Elizabeth Pirela: This experience has truly expanded my horizons. By connecting with my Indigenous brothers and sisters, as well as with producers, artists, creatives, and actors and actresses from various parts of the world during the ‘Indigenous Imaginarium’, I’ve come to appreciate the richness and diversity of perspectives within our collective fight to protect our territories and cultures. Moreover, this experience has afforded me the chance to forge deep connections with mentors and colleagues who share the same passion and commitment. These relationships serve as an invaluable source of support and learning, and have opened doors to opportunities and collaborations that I could never have imagined.

Tirza Ixmucané: Being part of such a powerful space like the Indigenous Imaginarium has made me reflect on the strength that arises when Indigenous and non-Indigenous people from around the world unite. Despite coming from different contexts and territories, we share similar struggles. By getting to know one another and engaging in collaborative processes, we enhance the resilience of each territory, break down the barriers defined by borders and limits, and contribute to the growth of the initiatives and dreams that every human being in the world carries with them.

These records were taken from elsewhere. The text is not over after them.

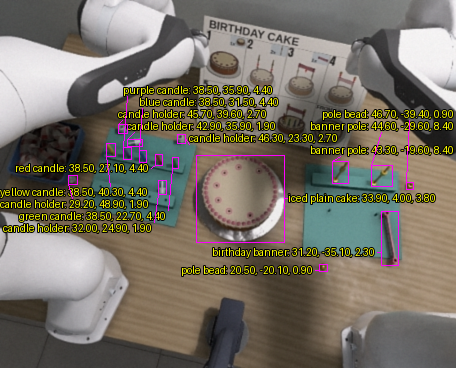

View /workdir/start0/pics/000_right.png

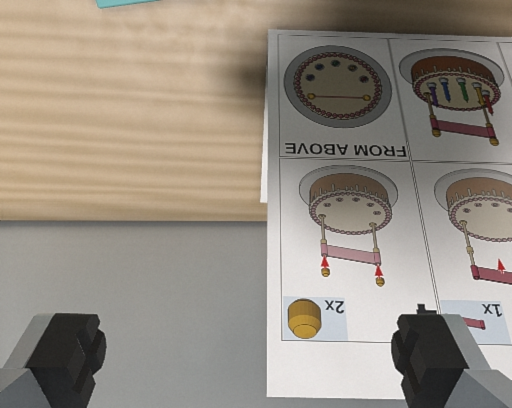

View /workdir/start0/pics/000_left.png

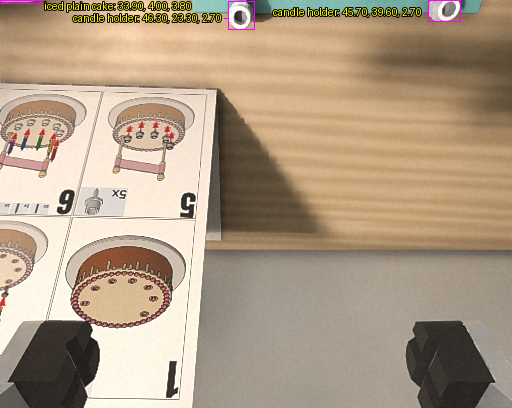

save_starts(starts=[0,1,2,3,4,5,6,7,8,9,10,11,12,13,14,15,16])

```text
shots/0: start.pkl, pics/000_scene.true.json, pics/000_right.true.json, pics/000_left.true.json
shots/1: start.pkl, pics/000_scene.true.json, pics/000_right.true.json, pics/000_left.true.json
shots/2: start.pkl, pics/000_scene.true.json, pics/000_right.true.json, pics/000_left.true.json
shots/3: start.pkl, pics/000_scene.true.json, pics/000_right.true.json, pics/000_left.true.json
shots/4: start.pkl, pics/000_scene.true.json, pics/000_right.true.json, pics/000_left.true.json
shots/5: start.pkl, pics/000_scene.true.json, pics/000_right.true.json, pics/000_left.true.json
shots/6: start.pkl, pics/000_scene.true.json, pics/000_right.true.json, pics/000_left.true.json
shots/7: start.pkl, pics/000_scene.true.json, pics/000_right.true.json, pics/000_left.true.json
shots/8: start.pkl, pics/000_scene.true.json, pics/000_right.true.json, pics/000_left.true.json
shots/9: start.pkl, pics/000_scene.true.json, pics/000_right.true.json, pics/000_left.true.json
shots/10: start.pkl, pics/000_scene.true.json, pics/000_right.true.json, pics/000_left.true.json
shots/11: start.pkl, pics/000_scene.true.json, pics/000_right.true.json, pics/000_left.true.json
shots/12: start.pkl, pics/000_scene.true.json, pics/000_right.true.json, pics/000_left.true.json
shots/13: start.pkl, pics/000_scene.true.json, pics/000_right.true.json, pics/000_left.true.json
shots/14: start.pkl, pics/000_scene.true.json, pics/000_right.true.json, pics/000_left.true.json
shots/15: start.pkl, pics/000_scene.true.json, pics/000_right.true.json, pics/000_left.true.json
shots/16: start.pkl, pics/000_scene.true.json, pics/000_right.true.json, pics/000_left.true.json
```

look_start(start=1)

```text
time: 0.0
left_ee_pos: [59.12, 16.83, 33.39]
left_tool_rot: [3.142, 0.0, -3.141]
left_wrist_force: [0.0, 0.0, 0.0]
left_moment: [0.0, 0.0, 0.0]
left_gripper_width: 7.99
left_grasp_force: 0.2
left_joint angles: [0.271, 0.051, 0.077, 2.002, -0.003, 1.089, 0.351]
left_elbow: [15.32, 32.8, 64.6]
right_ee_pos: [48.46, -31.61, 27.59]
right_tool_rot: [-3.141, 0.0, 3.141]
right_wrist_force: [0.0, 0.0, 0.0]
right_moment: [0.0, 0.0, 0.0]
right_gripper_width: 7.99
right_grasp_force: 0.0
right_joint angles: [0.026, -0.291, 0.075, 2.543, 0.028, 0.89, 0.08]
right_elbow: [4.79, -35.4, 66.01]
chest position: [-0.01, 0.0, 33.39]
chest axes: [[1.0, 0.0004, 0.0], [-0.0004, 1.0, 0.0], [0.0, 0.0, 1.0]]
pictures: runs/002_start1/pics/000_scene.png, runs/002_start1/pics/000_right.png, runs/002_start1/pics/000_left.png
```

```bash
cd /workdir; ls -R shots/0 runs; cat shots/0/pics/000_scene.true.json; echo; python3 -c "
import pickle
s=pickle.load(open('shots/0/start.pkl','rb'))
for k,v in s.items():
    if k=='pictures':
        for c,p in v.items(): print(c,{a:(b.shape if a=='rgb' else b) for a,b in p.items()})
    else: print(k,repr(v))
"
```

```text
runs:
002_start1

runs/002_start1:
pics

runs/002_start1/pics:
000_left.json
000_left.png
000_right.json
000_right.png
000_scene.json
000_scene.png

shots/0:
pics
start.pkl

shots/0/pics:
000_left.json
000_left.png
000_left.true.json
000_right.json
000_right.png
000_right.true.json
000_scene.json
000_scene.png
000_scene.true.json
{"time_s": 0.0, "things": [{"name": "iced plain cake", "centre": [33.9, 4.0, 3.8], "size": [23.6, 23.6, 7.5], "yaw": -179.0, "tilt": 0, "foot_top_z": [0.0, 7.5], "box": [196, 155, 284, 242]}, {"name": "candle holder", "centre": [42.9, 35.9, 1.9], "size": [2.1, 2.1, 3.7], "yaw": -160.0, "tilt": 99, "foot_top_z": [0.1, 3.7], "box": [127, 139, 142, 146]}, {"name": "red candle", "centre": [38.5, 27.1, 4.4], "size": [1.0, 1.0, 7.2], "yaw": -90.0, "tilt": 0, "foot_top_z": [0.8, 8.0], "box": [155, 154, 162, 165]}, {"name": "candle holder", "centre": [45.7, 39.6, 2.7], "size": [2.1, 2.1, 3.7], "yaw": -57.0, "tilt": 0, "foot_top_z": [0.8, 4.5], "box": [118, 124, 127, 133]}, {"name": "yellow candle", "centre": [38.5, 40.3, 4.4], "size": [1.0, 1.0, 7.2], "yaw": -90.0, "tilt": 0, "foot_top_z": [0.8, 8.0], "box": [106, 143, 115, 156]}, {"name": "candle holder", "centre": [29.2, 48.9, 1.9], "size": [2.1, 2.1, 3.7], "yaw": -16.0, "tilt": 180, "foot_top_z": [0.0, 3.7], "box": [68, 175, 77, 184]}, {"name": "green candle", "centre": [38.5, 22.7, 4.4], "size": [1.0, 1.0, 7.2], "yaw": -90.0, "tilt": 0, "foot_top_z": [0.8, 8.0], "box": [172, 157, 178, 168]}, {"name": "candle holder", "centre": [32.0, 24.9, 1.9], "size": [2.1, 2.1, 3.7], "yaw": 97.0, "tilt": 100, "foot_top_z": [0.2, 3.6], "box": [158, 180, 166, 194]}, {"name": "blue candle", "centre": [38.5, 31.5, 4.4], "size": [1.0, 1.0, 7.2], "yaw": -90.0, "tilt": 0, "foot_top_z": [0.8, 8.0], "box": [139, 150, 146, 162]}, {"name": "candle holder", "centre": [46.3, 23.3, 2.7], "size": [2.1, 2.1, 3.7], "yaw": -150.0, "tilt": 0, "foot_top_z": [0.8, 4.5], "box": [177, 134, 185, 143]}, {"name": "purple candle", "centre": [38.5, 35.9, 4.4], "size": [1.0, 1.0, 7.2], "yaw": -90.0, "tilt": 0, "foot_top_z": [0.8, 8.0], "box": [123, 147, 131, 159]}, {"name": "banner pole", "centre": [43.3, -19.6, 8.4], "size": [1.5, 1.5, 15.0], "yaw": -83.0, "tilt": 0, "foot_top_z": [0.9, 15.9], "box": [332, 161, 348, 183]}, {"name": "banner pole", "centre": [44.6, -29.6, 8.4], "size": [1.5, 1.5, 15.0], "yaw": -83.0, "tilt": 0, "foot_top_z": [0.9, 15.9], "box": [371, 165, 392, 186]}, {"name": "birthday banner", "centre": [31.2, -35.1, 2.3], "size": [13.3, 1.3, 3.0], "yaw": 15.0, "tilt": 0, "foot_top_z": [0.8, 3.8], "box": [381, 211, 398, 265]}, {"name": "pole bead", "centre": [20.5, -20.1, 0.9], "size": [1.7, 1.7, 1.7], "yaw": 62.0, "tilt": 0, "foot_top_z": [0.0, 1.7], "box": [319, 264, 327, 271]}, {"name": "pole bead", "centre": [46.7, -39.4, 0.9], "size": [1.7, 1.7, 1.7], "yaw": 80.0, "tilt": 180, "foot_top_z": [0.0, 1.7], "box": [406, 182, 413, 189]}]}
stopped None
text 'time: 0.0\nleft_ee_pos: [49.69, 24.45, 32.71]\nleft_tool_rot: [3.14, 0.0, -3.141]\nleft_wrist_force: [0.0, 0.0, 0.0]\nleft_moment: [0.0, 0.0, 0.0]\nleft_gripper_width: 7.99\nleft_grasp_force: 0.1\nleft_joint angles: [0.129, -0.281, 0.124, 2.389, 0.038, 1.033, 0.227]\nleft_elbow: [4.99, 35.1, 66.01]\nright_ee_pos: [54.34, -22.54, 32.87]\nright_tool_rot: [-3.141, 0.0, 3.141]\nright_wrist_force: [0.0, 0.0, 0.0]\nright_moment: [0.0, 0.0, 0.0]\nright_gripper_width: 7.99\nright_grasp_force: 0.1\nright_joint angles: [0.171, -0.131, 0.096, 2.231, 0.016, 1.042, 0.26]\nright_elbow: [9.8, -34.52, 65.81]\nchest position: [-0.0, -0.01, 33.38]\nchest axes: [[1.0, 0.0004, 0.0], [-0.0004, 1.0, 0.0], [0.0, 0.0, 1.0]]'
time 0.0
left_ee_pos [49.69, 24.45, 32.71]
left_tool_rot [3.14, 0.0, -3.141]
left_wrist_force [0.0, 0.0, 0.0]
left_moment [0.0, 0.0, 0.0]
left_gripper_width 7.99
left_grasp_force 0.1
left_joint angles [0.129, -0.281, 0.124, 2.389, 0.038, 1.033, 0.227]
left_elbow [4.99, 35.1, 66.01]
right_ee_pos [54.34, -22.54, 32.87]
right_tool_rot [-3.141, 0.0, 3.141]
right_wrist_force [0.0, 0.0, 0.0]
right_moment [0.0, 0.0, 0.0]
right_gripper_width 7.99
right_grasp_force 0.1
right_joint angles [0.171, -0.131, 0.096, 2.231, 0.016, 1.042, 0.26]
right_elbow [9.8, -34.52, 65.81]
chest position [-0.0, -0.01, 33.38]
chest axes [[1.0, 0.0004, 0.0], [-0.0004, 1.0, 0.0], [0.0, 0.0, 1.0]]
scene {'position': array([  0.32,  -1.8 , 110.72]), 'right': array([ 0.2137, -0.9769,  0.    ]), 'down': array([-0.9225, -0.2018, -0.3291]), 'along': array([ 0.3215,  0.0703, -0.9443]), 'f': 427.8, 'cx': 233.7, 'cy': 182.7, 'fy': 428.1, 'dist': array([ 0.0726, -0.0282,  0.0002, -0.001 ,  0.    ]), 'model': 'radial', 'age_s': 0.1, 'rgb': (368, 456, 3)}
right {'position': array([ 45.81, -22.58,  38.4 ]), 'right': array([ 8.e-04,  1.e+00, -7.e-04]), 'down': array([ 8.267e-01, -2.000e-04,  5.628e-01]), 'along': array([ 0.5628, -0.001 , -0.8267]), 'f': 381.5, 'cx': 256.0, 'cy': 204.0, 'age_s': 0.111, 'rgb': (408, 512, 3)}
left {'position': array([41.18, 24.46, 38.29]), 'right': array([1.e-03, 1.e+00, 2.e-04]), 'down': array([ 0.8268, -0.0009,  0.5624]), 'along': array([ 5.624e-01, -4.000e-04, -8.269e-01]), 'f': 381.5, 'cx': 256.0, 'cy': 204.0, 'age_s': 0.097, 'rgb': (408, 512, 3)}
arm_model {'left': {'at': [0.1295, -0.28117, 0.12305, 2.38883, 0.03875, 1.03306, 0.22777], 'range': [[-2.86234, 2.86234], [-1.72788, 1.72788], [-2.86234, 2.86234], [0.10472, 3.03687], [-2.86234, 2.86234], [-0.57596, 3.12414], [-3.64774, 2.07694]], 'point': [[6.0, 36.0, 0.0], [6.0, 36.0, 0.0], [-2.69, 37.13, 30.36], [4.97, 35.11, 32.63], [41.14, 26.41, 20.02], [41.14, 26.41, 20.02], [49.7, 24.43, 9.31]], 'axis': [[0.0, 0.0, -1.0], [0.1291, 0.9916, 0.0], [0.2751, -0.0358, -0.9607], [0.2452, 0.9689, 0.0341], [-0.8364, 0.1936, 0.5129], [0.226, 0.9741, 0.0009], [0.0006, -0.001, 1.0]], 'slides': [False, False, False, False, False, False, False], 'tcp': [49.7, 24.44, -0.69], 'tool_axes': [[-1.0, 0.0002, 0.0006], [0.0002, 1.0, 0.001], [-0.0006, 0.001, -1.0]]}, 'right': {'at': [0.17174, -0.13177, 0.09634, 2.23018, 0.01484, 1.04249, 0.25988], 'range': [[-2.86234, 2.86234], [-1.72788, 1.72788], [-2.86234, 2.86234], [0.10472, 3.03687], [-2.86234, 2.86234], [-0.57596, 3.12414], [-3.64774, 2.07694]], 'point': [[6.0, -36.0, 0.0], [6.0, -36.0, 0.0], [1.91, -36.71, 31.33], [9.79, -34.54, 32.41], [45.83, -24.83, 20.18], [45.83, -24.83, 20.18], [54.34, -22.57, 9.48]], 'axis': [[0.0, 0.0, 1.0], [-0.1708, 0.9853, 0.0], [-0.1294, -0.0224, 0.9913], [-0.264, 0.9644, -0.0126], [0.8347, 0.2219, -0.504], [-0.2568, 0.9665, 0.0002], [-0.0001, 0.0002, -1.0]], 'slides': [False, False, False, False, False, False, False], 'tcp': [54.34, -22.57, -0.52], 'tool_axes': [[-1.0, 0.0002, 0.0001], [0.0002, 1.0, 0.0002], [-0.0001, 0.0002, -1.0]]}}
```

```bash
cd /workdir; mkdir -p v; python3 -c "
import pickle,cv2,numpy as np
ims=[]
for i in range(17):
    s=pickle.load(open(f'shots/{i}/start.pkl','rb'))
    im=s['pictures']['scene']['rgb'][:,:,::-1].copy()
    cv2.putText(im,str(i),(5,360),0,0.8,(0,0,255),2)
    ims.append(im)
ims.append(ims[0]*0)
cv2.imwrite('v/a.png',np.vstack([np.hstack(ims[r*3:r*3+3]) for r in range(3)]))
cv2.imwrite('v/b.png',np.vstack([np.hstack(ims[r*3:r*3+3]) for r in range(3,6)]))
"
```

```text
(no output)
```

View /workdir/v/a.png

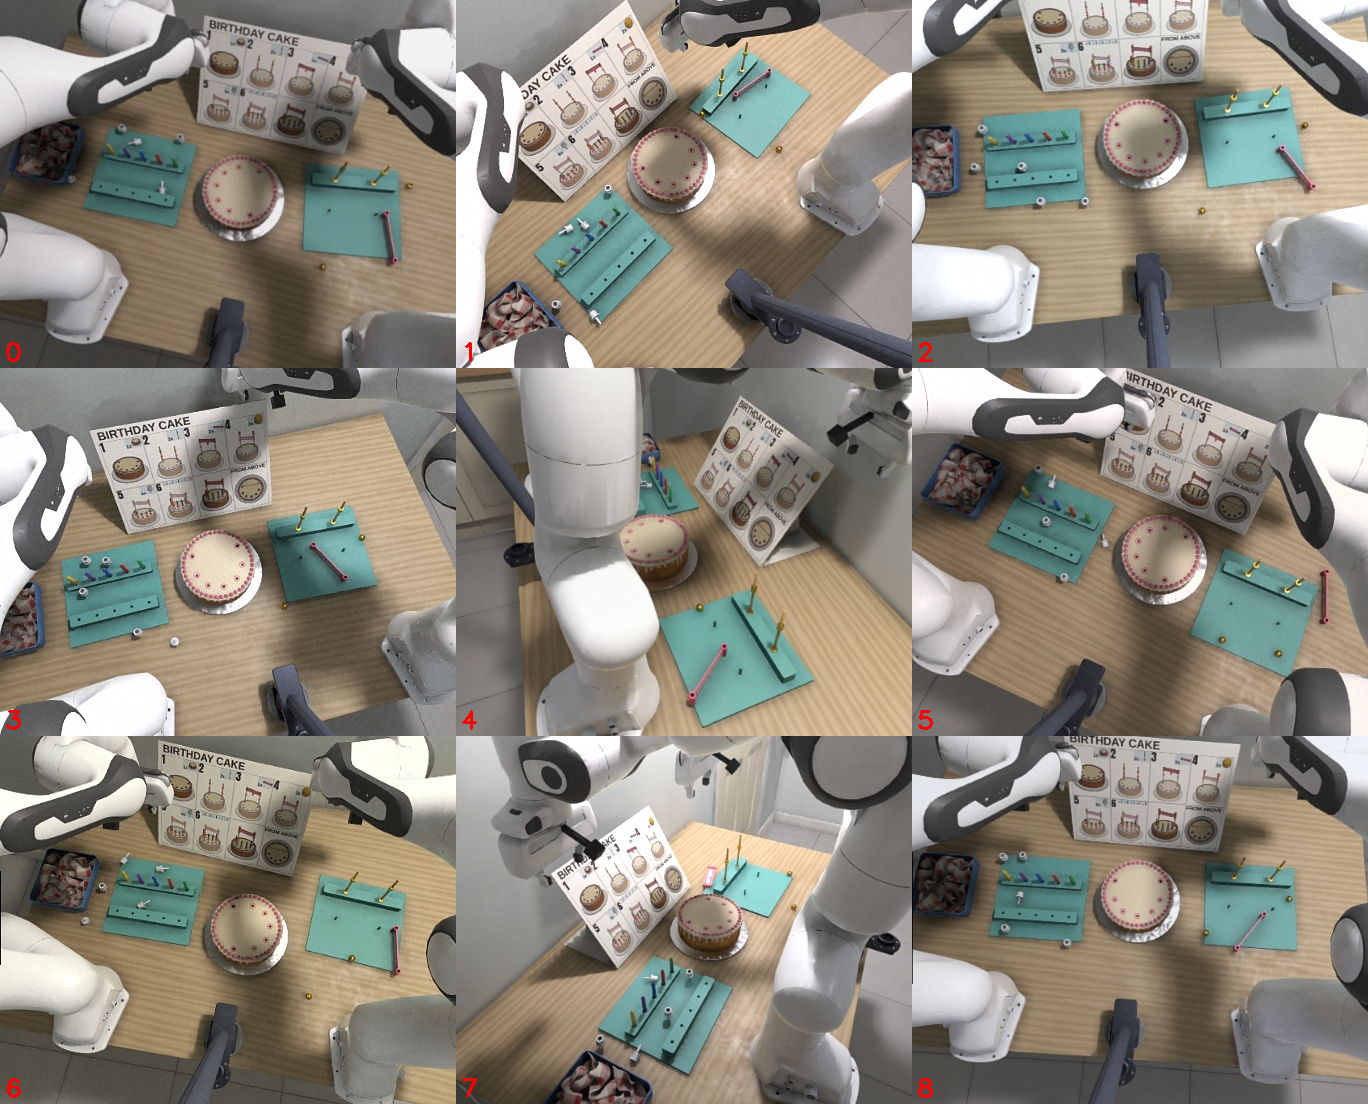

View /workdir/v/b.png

In the case of Tirza, how does the illustration technique manifest itself in the narratives of your territory and what impact has it had on attracting new audiences?

Tirza Ixmucané: For me, illustration serves as a means to bring memories, stories, and words to life through imagery. Being able to use animation in cinematographic proposals gives me the opportunity to convey the essence of our people’s cosmology and memory.

For Elizabeth, how does being a screenwriter and film director intertwine with the narratives of your community when telling stories?

Elizabeth Pirela: For me as an Indigenous woman of the Wayuu people, writing and directing stories is a powerful way to reclaim the narrative of my community and avoid negative representations.

First, it’s about tapping into the creativity that emerges amidst adversity. As a community with a rich oral tradition, our stories were often told by others. If we do not take the initiative to become the narrators of our own stories, these stories will continue to be told from other people’s perspectives. Film direction provides a valuable platform to express our unique worldview.

This creative process liberates us from external representations that have too often cast our community in roles of slavery or depicted us as primitive and marginalized beings. Through writing and directing, we hold the power to transform this narrative.  It begins with telling stories deeply rooted in our spirituality and territory, and then molding those narratives to authentically reflect our identity, wisdom, knowledge, talents, emotions, and our vision for a more humane world.

How does it make you feel to have been chosen for the Morelia Lab?

Elizabeth: It’s an incredible, wonderful feeling! It’s a happiness that fills my heart to the brim, like a shout to the wind, an ancestral cry. When I read the email announcing our selection, it was cause for jubilation, especially considering that there were 120 applications competing for a spot! We are beyond excited, knowing that 15 filmmakers from diverse Indigenous communities in Latin America will be part of this Lab.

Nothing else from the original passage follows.